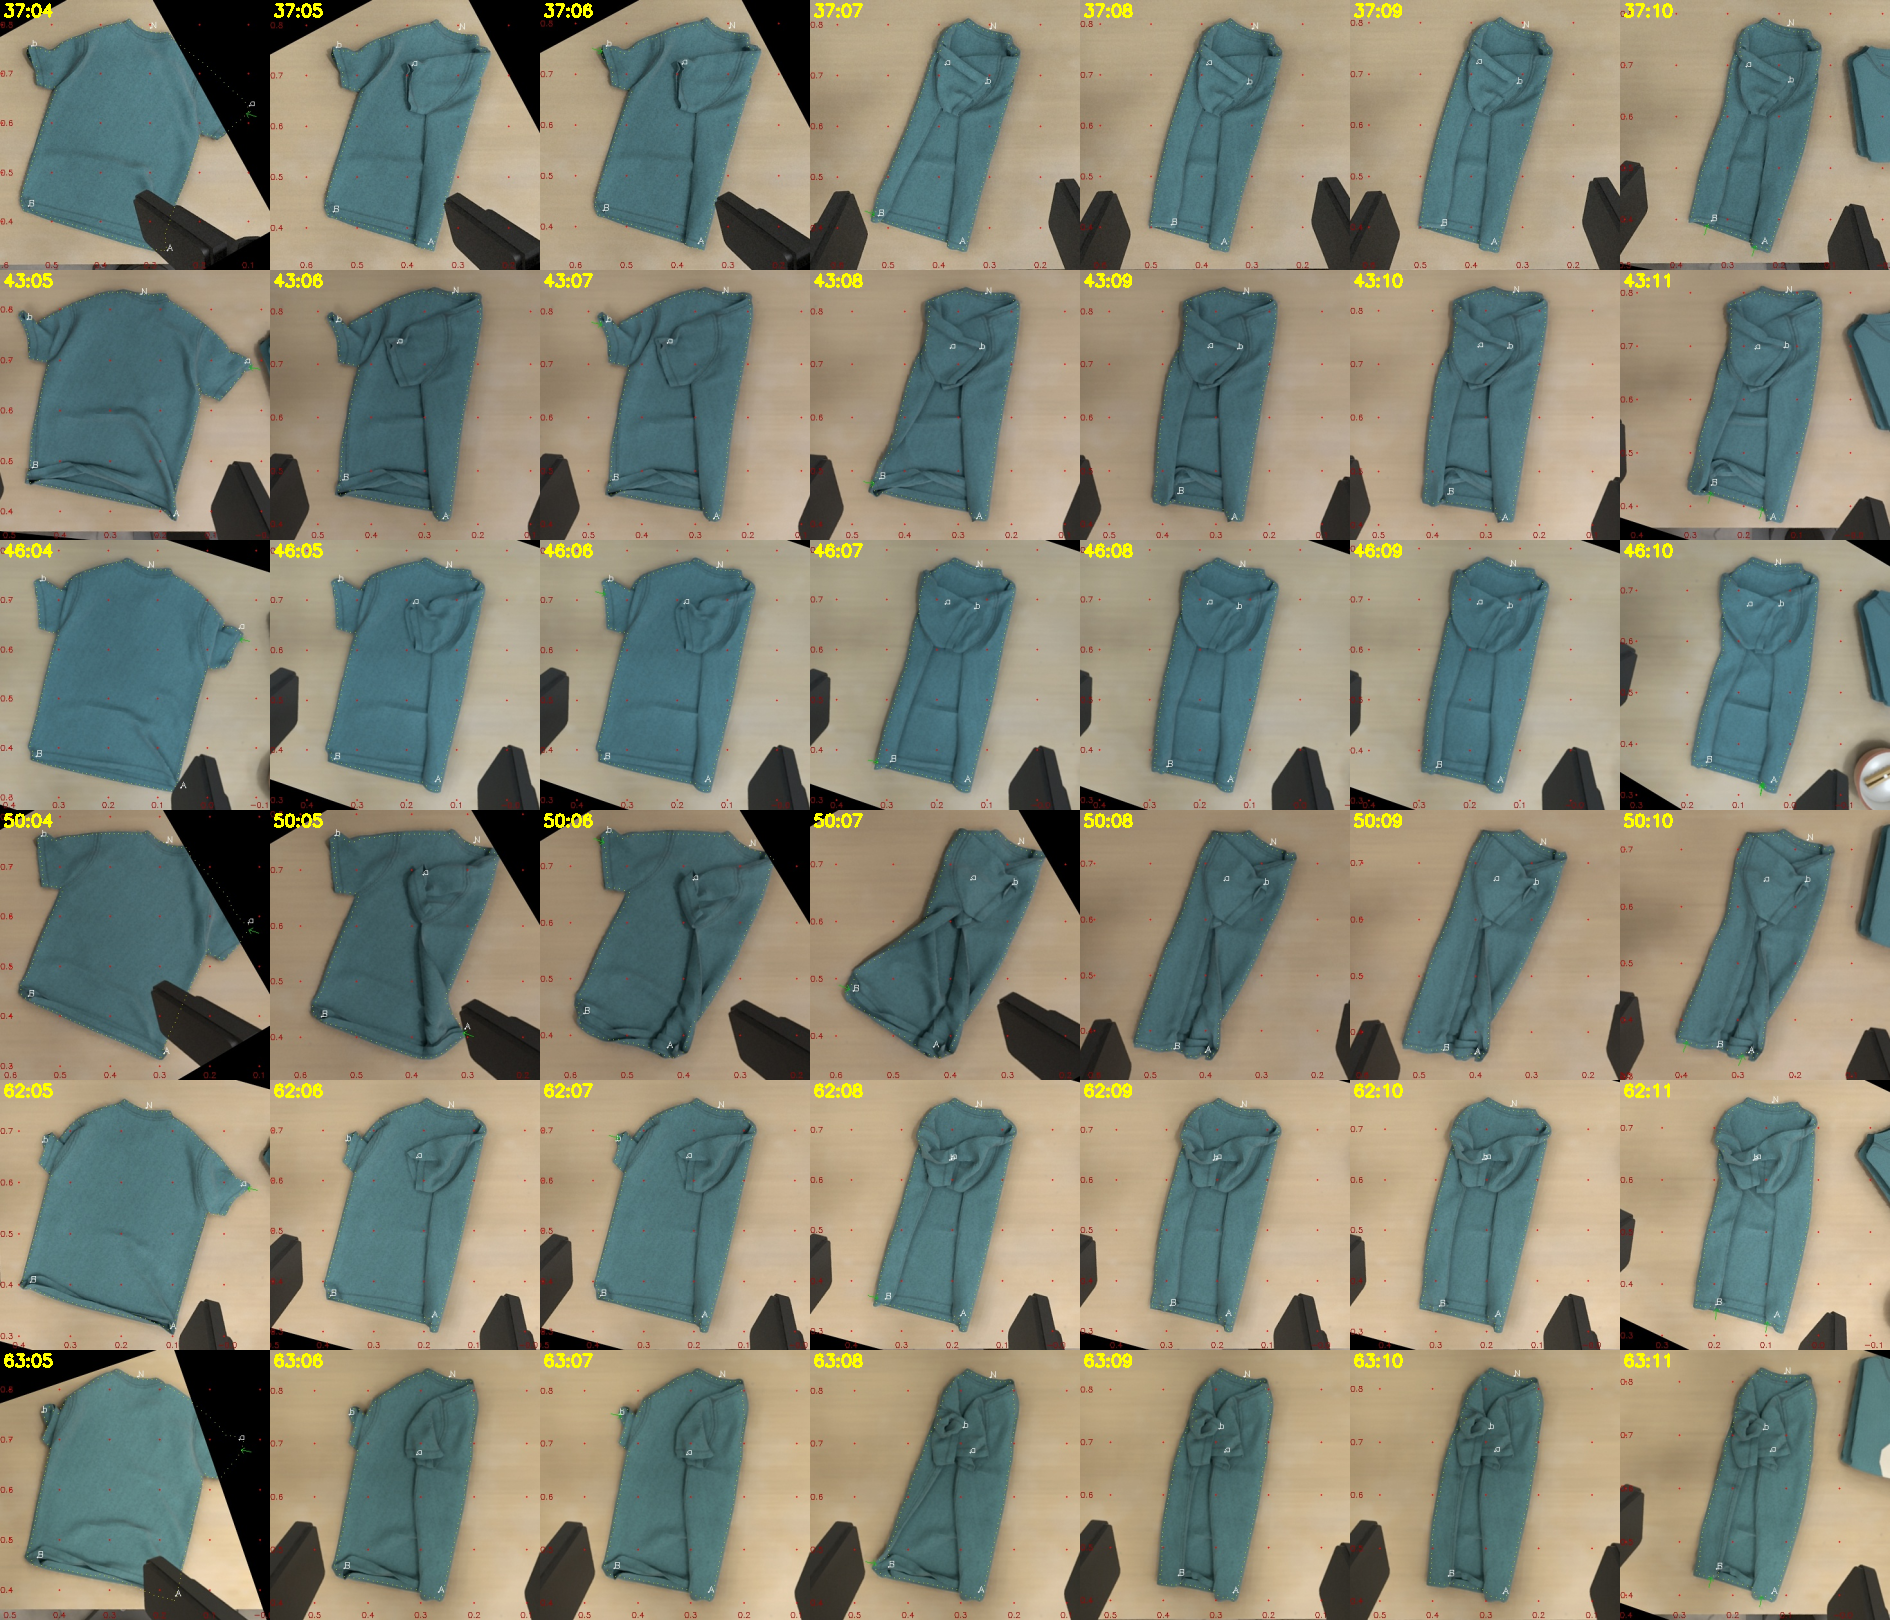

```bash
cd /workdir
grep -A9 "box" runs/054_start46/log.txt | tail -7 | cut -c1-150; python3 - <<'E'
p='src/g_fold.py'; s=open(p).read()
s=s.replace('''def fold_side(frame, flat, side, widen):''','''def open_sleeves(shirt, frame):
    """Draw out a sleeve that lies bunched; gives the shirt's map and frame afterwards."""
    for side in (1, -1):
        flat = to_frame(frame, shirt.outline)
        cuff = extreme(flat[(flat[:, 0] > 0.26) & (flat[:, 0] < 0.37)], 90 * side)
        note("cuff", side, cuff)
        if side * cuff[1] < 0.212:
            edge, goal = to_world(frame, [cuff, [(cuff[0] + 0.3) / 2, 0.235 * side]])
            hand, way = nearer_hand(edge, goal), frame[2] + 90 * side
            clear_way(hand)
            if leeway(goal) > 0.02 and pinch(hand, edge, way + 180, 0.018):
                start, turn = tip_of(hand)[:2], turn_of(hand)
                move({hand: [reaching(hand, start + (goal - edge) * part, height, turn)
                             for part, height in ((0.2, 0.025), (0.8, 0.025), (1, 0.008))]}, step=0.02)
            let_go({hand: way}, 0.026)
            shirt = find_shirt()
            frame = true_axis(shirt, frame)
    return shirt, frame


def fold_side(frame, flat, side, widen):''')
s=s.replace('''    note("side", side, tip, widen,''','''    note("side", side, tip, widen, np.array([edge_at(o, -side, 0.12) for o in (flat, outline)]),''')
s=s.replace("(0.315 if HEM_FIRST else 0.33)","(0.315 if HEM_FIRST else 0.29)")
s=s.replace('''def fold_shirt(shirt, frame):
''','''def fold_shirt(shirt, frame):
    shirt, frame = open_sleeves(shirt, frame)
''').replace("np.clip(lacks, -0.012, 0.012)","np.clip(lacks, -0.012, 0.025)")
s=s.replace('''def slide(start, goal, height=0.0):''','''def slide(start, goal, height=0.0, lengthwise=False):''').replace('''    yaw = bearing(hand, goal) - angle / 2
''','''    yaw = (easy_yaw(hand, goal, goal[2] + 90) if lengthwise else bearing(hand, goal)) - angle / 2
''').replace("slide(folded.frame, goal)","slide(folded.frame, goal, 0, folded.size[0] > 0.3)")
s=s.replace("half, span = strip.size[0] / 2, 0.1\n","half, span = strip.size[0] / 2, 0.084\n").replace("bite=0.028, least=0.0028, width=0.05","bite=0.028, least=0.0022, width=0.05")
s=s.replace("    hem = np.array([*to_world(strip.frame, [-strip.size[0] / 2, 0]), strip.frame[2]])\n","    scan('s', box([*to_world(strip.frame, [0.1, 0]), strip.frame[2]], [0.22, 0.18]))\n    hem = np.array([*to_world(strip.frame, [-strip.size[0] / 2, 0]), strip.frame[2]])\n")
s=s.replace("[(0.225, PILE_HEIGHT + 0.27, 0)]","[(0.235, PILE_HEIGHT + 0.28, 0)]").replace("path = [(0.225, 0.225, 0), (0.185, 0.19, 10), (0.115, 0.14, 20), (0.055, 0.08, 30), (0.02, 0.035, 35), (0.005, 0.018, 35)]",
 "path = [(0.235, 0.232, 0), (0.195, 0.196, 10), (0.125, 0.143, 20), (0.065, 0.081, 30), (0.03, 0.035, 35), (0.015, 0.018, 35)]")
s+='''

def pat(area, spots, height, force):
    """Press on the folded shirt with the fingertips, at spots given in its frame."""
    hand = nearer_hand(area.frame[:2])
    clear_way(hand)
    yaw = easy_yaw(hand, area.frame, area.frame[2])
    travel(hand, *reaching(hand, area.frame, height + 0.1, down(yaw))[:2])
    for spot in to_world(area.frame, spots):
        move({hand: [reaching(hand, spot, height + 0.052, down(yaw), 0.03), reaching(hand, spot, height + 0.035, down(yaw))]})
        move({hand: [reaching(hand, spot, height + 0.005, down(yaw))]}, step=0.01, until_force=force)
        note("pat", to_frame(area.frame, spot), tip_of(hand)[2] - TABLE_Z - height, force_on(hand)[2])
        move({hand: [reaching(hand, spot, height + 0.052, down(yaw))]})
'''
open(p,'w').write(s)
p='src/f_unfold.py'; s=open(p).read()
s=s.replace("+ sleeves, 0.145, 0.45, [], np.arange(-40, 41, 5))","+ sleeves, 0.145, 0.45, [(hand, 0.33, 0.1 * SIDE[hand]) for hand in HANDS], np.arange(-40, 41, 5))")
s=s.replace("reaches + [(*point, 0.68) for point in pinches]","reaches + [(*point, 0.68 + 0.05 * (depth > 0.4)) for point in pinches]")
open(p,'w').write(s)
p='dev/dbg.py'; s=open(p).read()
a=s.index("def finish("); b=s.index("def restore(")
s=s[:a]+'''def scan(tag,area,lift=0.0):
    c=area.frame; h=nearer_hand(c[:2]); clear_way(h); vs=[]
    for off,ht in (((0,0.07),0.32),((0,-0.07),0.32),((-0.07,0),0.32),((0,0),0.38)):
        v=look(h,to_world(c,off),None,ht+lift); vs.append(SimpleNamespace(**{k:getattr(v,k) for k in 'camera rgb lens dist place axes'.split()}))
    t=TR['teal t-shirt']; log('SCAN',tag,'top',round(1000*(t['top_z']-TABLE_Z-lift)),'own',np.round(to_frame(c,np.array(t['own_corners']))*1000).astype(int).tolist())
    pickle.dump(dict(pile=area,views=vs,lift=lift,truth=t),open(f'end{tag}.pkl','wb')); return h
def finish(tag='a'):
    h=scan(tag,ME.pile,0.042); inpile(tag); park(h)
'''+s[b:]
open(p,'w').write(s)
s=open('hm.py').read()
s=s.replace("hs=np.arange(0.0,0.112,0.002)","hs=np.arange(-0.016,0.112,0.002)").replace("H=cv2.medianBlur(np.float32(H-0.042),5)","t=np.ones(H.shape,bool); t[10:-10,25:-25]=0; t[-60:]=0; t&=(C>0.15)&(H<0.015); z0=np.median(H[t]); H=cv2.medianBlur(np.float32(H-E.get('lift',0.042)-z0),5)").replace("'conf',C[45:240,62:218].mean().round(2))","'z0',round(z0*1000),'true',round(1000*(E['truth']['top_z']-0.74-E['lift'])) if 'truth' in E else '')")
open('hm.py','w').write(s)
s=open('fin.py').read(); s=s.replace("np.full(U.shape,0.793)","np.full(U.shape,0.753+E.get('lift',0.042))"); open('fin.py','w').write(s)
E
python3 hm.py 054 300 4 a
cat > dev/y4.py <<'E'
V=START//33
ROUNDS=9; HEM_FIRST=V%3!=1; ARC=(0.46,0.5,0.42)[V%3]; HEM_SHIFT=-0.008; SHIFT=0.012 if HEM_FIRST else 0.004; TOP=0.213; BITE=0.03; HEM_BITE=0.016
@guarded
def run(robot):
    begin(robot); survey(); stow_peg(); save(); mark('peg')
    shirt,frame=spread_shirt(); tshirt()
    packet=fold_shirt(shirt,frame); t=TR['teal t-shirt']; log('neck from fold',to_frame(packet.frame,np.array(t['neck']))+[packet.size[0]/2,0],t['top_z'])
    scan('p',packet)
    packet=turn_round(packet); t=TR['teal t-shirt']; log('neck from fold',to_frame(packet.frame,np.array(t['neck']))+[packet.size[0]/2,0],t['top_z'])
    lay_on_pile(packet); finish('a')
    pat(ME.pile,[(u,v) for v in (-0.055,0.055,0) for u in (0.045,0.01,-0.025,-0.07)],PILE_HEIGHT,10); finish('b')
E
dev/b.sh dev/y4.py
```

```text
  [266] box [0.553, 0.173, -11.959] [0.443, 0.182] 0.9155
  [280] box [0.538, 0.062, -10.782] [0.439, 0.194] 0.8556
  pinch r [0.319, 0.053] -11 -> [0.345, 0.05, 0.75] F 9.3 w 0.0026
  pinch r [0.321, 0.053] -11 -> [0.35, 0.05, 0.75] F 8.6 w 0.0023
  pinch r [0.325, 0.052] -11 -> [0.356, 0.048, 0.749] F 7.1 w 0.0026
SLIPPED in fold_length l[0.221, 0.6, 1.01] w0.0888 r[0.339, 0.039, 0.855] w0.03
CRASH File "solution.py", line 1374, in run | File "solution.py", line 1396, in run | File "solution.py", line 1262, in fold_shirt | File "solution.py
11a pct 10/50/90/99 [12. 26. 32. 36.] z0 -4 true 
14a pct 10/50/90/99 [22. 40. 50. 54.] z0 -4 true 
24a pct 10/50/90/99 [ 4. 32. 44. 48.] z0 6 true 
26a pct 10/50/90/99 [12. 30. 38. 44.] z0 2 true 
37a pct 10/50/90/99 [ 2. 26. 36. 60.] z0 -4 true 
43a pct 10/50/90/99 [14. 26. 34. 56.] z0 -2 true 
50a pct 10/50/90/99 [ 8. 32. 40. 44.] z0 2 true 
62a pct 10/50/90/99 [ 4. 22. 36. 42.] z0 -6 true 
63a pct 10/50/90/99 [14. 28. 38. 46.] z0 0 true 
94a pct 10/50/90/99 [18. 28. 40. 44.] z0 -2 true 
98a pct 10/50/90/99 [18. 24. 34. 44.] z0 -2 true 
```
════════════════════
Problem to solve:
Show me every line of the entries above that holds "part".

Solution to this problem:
                move({hand: [reaching(hand, start + (goal - edge) * part, height, turn)
                             for part, height in ((0.2, 0.025), (0.8, 0.025), (1, 0.008))]}, step=0.02)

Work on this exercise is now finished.